The twins' father Halim never wanted children. He wanted sex. His passion for Zana was sincere, his loyalty unwavering to a fault. He warned of what would happen if his wife continued to treat the boys as she did, but he always caved in to her wishes. He never knew his own father so perhaps he never knew how to be one. He observed the results of overindulging Omar's pleasure-seeking but failed to discipline him until it was too late.
Zana's sudden declaration that she desired children came on the death of her father. Although Halim knew they would rob him of his private pleasures, he complied, and two years later the twins were born, followed by a daughter called Rânia. Beforehand, however, a nun had offered them an orphan called Domingas whom they adopted as a servant, and it is she who observes most of what follows, passed down in turn to her son.
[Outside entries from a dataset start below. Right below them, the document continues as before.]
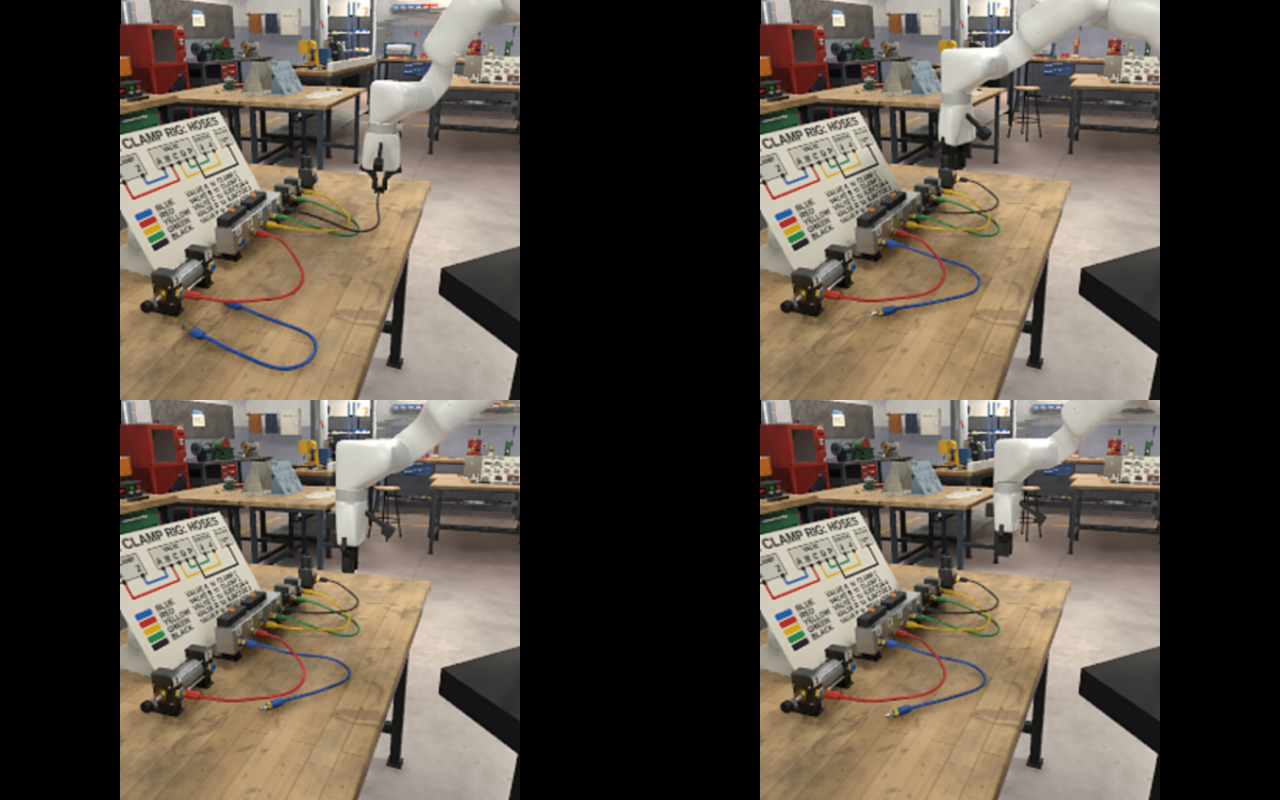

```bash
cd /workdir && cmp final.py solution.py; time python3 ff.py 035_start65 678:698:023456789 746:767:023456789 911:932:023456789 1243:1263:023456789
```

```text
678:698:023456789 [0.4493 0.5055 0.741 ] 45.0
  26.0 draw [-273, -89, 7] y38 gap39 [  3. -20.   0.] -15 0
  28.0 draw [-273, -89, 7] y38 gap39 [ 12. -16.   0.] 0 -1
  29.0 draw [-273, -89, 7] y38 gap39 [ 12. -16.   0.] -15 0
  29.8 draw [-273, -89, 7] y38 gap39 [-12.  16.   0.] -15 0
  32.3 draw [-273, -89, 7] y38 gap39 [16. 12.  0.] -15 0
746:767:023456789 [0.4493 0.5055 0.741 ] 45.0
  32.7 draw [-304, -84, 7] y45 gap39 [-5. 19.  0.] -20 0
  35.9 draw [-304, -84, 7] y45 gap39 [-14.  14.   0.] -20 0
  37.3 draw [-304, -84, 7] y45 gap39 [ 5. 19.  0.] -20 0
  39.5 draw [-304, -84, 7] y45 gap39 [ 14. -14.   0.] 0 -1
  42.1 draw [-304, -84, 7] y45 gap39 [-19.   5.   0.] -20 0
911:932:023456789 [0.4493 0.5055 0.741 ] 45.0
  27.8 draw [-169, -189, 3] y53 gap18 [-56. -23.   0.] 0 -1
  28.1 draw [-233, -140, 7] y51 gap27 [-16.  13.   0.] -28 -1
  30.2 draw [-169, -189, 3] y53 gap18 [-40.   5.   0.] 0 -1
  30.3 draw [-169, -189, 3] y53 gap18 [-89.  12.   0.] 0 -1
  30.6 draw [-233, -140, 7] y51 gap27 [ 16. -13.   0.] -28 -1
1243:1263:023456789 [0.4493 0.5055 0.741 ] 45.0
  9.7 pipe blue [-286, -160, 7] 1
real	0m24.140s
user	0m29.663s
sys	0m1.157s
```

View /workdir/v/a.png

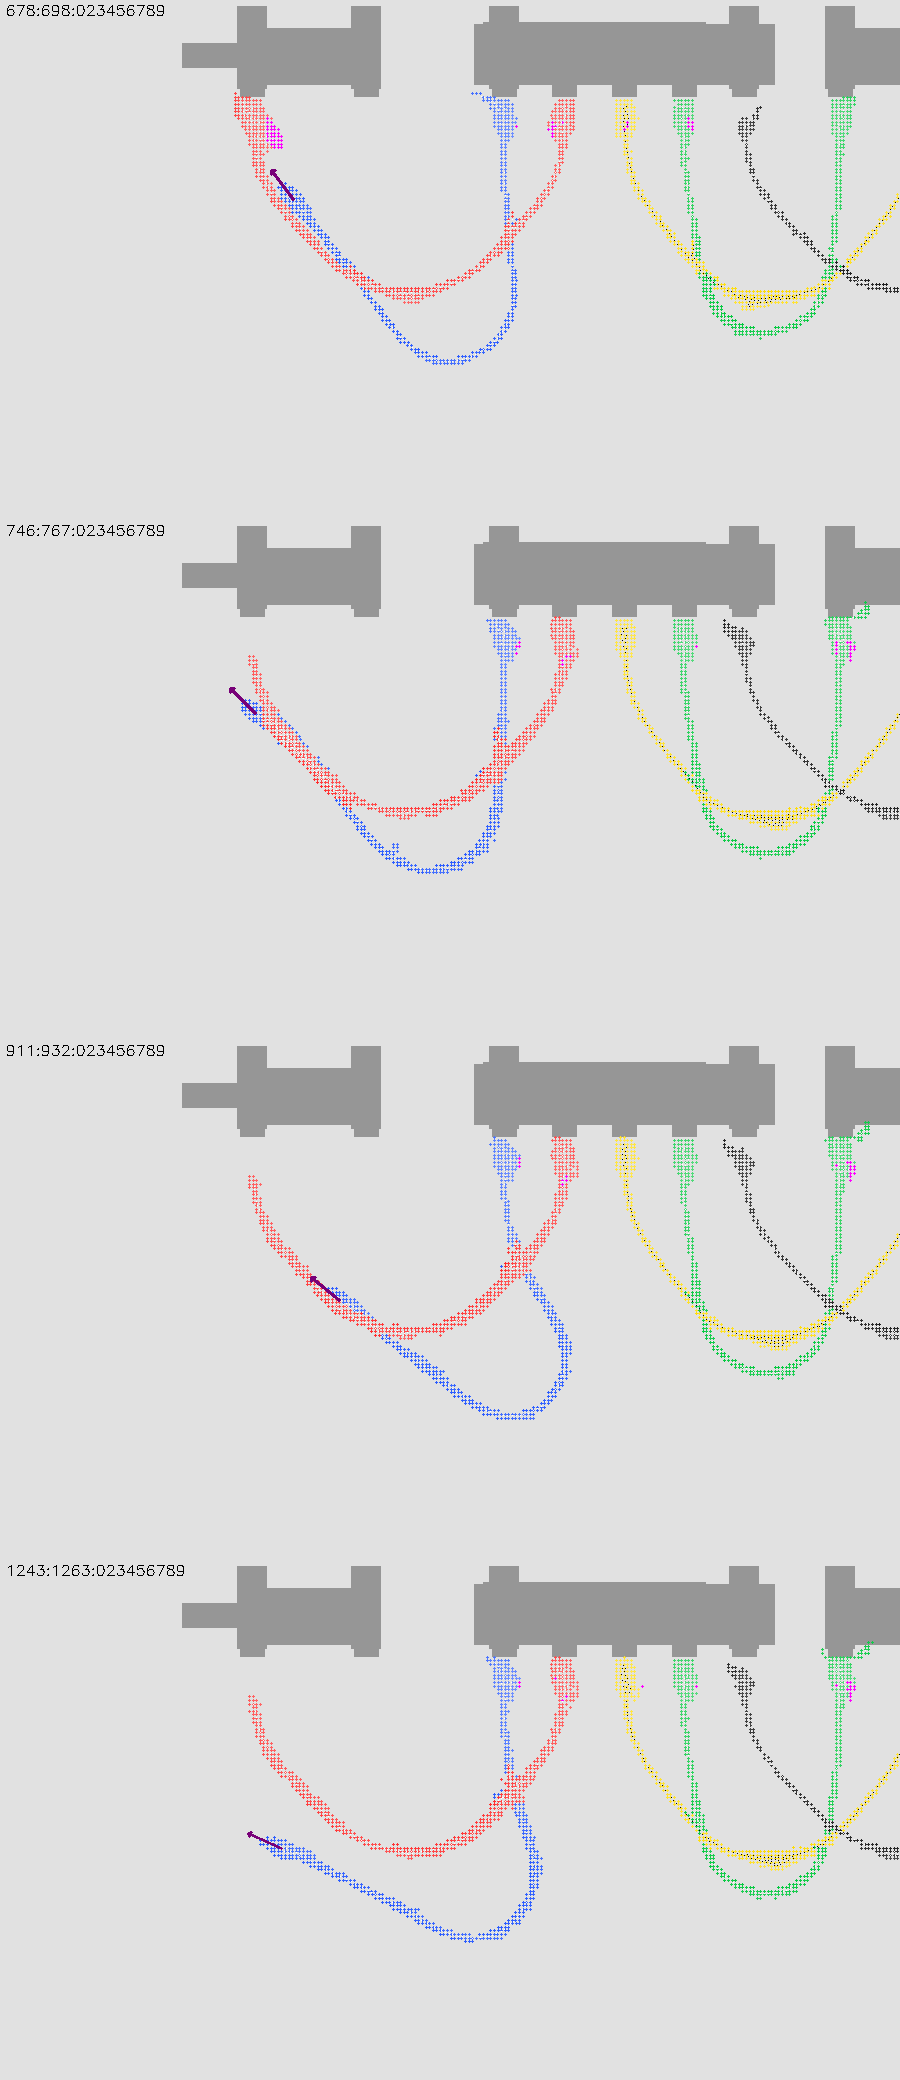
It was to Domingas' care that the elder twin Yaqub was fobbed off while Zana lavished all her love and attention on Omar - often ill during the early months - to an excessive, bewildering degree.
Initially the boys' behaviour wasn't markedly different - they both loved to climb, fish and run around with glee - even if Omar sometimes left Yaqub trailing in his dust. But then, aged thirteen, there were two fateful nights, the first at a Carnival ball at the Benemous' mansion. Yaqub had eyes for a beautiful girl called Livia but was told by his mother to take his young sister home. On his return he was shocked to discover that his brother had taken his place in the young girl's arms.
That, however, was as nothing compared to an evening soon afterwards during the projection of a film in a blacked out room after Livia joined Yaqub on a seat he'd saved for her at the front. At the back, Omar seethed. Until an opportunity presented itself...
And you know what I said about the feckless father? No, there was no recrimination to speak of and no discipline at all. Instead the twins were subsequently separated, Yaqub sent to the Lebanon to learn other languages leaving Zana to spoil Omar further.
Five years later Yaqub returned, which is where we came in.
Yaqub, come... give your brother a hug.
From now on, life will be better. Everything improves after the end of a war.
The war has only just begun.
From the creators of DAYTRIPPER and DE:TALES, it's another graphic novel that may make you sit and think.
The story is laid out in layers, temporal strata which the narrator digs up - not necessarily in the order in which the events originally occurred - in an effort to get to the bottom of what continued to go so very wrong, and why. The sons come and go and, as you'd expect by now, one of those sons' absence being tolerated, indeed welcomed more than the other's. It is the story of a mother who will not let go, a father who becomes bitter and resentful, and two brothers who prove a perfect case study in nature and nurture.
The narrator, I would remind you, is the son of the family's servant Domingas. He has no idea who his father is, but he has his suspicions.